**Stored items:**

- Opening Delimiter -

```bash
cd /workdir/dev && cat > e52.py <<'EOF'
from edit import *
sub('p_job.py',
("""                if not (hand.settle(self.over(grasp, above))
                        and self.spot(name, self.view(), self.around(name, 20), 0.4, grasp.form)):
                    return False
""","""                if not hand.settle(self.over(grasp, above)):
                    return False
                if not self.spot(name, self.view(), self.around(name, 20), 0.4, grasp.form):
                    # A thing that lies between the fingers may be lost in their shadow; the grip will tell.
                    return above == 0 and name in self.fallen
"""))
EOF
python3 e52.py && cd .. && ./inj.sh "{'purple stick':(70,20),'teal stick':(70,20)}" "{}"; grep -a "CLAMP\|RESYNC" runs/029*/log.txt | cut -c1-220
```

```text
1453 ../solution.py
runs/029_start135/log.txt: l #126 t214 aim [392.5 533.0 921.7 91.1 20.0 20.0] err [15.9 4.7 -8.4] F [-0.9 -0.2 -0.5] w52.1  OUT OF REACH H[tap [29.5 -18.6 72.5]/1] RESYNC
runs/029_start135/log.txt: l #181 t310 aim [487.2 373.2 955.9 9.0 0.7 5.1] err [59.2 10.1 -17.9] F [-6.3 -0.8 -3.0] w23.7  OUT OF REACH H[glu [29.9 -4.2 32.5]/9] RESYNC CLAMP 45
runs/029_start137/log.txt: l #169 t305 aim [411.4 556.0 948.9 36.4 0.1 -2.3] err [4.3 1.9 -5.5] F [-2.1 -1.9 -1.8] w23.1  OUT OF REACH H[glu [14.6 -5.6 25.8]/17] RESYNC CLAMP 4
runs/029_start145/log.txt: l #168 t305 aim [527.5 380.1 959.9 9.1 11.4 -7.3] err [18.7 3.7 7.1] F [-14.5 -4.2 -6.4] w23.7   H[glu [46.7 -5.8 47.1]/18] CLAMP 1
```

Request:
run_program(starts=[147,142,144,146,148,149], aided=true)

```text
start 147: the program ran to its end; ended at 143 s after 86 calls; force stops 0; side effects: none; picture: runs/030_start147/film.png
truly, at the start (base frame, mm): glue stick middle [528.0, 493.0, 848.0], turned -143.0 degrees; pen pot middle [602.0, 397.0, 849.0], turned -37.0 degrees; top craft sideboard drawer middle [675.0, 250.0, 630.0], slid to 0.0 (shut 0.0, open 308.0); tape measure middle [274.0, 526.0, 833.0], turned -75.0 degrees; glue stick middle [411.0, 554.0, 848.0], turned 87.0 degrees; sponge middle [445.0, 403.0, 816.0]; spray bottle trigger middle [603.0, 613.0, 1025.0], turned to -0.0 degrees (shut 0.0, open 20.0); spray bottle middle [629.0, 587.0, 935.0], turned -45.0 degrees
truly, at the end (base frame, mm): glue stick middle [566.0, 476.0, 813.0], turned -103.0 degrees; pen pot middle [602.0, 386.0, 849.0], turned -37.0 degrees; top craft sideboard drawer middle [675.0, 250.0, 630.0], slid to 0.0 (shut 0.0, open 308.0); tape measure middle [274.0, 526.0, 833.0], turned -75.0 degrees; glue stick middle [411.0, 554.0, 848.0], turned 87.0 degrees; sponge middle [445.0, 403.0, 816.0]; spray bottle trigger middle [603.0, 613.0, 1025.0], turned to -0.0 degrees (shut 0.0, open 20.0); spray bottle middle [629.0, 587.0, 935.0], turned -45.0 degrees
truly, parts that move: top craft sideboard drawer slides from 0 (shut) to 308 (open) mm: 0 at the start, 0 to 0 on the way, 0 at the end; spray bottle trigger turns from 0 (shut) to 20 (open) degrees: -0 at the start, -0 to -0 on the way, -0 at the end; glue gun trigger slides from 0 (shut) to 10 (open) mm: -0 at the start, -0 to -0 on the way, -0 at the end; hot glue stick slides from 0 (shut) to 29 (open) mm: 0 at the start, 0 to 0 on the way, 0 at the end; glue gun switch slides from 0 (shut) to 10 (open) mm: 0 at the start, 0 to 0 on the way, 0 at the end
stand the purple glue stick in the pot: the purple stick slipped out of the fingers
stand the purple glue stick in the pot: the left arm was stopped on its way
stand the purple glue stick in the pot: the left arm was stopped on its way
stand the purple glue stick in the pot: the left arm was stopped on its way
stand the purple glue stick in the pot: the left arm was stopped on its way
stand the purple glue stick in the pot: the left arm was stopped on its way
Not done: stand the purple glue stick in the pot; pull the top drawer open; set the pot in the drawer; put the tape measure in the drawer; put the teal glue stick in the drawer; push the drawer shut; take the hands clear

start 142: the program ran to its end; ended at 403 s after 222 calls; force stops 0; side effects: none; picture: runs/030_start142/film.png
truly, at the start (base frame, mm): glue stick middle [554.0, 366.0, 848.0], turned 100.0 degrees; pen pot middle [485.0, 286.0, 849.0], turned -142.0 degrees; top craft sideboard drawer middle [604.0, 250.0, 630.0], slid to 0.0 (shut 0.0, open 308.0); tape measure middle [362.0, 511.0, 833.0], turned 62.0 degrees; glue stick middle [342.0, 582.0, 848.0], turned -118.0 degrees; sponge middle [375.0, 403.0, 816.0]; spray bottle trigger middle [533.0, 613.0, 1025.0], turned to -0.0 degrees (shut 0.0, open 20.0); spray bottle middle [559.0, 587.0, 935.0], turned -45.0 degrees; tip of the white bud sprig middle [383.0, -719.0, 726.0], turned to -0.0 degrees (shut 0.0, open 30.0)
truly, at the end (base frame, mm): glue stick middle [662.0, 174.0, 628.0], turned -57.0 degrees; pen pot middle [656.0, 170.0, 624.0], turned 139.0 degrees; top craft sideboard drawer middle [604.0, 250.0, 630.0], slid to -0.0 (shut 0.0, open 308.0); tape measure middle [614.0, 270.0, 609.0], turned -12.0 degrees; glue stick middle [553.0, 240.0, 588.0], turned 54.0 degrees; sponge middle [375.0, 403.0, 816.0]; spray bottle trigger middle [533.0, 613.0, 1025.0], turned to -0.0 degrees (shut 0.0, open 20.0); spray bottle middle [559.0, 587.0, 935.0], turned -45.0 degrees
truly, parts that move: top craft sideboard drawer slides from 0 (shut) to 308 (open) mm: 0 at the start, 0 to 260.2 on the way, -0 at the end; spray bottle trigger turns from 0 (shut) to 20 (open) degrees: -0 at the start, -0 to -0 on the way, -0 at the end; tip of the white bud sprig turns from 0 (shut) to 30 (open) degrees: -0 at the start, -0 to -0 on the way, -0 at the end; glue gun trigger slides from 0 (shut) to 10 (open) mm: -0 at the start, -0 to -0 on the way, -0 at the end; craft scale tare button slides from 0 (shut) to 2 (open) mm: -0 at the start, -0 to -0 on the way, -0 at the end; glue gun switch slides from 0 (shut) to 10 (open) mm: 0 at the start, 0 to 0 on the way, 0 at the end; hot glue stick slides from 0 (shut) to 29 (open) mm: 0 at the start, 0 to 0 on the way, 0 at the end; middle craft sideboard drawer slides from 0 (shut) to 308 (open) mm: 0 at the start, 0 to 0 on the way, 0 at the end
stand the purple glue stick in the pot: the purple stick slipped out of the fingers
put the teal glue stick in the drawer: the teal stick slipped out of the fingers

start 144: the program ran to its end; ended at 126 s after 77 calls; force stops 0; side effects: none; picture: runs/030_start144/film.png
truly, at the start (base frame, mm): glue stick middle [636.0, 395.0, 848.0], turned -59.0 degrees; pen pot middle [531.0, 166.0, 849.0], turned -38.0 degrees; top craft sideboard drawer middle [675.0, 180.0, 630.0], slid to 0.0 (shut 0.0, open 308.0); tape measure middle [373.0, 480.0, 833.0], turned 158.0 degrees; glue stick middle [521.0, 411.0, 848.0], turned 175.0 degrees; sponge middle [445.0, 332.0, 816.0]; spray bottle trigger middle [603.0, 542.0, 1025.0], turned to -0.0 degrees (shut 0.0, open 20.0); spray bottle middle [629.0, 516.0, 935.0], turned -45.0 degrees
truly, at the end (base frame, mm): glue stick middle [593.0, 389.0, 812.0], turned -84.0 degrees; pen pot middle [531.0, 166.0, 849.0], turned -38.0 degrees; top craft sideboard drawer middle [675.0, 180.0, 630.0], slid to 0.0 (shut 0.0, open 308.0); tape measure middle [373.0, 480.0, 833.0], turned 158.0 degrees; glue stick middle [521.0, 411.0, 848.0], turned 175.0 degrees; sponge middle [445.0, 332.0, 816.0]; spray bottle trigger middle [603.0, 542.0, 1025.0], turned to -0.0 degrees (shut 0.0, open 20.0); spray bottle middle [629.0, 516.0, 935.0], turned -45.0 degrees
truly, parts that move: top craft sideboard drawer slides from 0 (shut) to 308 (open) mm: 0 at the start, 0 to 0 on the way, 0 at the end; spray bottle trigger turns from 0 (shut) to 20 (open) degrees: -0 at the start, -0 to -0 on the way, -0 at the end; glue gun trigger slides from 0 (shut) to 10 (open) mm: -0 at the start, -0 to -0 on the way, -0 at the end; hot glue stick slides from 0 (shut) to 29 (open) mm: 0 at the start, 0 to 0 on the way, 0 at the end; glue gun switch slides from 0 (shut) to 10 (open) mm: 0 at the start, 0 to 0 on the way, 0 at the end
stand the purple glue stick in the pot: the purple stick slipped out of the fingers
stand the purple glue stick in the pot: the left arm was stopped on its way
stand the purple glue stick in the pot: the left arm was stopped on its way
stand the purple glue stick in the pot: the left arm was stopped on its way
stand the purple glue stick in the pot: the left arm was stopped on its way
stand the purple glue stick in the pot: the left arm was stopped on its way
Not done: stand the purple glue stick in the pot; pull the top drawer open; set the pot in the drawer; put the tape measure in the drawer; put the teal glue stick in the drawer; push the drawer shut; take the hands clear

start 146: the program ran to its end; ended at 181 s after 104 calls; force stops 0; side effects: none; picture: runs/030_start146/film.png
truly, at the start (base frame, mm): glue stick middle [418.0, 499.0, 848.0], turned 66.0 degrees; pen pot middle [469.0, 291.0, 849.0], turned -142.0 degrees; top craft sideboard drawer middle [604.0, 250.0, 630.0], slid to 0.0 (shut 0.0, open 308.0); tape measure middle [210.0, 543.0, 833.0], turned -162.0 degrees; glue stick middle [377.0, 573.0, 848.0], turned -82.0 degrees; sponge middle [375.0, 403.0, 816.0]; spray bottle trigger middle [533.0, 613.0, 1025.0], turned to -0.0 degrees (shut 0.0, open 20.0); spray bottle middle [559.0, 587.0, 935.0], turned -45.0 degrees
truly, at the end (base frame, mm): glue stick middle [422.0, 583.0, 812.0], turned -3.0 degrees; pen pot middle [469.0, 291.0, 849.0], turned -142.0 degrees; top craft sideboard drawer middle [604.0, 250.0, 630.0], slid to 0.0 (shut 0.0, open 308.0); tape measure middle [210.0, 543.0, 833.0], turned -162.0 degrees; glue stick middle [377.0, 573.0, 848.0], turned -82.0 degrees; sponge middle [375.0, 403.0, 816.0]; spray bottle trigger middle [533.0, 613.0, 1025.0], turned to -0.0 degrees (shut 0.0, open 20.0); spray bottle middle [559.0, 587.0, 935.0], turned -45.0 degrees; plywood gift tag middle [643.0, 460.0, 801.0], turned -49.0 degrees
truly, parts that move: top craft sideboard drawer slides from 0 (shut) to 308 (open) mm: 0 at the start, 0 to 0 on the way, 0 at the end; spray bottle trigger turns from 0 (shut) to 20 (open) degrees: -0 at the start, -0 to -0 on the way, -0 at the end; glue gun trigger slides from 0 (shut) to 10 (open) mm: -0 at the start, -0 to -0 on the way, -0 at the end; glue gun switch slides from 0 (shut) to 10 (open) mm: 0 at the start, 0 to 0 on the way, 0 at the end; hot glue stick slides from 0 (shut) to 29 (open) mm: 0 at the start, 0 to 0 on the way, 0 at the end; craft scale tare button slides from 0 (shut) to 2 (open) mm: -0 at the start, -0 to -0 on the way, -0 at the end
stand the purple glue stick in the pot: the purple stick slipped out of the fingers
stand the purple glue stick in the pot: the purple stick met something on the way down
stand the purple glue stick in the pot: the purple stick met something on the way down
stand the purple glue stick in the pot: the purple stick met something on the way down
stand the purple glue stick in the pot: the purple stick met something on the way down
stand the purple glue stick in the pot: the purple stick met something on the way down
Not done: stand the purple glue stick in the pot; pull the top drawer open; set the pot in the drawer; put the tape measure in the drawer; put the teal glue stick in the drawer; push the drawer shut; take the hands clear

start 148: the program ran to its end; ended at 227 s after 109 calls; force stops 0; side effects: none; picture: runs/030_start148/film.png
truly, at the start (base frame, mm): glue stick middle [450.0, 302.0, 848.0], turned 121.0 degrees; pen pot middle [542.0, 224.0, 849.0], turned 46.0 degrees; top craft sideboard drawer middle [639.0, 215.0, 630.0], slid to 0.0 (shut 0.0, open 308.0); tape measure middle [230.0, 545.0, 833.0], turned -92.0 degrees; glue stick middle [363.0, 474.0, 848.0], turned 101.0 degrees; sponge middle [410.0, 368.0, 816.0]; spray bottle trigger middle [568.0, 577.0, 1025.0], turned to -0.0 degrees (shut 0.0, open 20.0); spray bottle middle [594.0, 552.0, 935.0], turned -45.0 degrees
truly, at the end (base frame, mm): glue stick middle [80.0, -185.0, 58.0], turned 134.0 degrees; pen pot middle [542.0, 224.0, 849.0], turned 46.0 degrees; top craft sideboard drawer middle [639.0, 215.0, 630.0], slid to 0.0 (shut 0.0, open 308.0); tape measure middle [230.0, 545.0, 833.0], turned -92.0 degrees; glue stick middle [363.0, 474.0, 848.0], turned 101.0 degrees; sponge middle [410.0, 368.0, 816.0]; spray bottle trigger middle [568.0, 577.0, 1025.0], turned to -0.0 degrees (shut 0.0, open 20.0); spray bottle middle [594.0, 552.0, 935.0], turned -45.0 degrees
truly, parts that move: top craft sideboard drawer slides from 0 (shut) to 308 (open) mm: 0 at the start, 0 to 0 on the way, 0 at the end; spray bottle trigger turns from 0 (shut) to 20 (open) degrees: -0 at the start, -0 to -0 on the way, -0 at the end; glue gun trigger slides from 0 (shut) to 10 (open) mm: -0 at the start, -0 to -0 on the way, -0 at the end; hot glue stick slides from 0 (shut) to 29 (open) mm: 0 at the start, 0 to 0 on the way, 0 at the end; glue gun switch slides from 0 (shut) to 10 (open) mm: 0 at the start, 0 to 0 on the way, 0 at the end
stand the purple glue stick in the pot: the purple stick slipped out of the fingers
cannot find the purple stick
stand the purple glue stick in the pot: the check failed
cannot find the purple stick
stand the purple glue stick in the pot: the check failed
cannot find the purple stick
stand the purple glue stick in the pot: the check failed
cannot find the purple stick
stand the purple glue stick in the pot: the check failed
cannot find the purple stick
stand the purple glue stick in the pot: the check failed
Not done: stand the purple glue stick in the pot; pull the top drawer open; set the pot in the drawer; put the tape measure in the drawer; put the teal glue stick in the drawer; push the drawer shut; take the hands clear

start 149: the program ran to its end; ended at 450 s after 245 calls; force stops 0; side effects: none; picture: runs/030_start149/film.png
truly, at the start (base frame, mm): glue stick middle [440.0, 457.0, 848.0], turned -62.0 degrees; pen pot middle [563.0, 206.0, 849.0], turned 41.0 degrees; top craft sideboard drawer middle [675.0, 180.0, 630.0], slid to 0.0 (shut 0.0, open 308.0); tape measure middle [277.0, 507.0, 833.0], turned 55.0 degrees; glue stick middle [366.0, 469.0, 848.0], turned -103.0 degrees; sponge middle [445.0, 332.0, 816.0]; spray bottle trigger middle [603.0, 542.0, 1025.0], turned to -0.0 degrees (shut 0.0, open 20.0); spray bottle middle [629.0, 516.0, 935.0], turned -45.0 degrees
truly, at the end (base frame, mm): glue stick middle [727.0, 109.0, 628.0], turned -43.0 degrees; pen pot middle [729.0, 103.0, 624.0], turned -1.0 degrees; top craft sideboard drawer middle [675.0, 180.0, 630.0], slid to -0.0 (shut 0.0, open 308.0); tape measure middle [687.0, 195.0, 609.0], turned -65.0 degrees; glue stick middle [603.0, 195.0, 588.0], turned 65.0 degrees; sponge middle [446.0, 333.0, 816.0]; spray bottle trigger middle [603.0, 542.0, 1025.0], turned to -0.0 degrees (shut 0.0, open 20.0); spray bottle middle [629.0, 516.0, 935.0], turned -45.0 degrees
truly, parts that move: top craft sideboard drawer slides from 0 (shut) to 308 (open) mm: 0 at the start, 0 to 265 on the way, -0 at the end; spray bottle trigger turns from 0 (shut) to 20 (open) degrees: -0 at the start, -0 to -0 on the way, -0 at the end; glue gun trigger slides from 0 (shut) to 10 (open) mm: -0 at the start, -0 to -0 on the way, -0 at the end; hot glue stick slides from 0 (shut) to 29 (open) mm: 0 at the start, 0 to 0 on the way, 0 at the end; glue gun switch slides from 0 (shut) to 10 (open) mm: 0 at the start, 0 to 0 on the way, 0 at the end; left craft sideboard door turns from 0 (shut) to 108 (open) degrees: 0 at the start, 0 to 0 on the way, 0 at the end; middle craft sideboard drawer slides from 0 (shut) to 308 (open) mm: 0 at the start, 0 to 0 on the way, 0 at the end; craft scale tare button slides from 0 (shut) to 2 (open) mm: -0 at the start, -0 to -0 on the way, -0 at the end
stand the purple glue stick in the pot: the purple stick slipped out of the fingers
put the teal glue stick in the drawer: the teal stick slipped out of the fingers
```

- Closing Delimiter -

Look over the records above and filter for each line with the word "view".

                        and self.spot(name, self.view(), self.around(name, 20), 0.4, grasp.form)):
                if not self.spot(name, self.view(), self.around(name, 20), 0.4, grasp.form):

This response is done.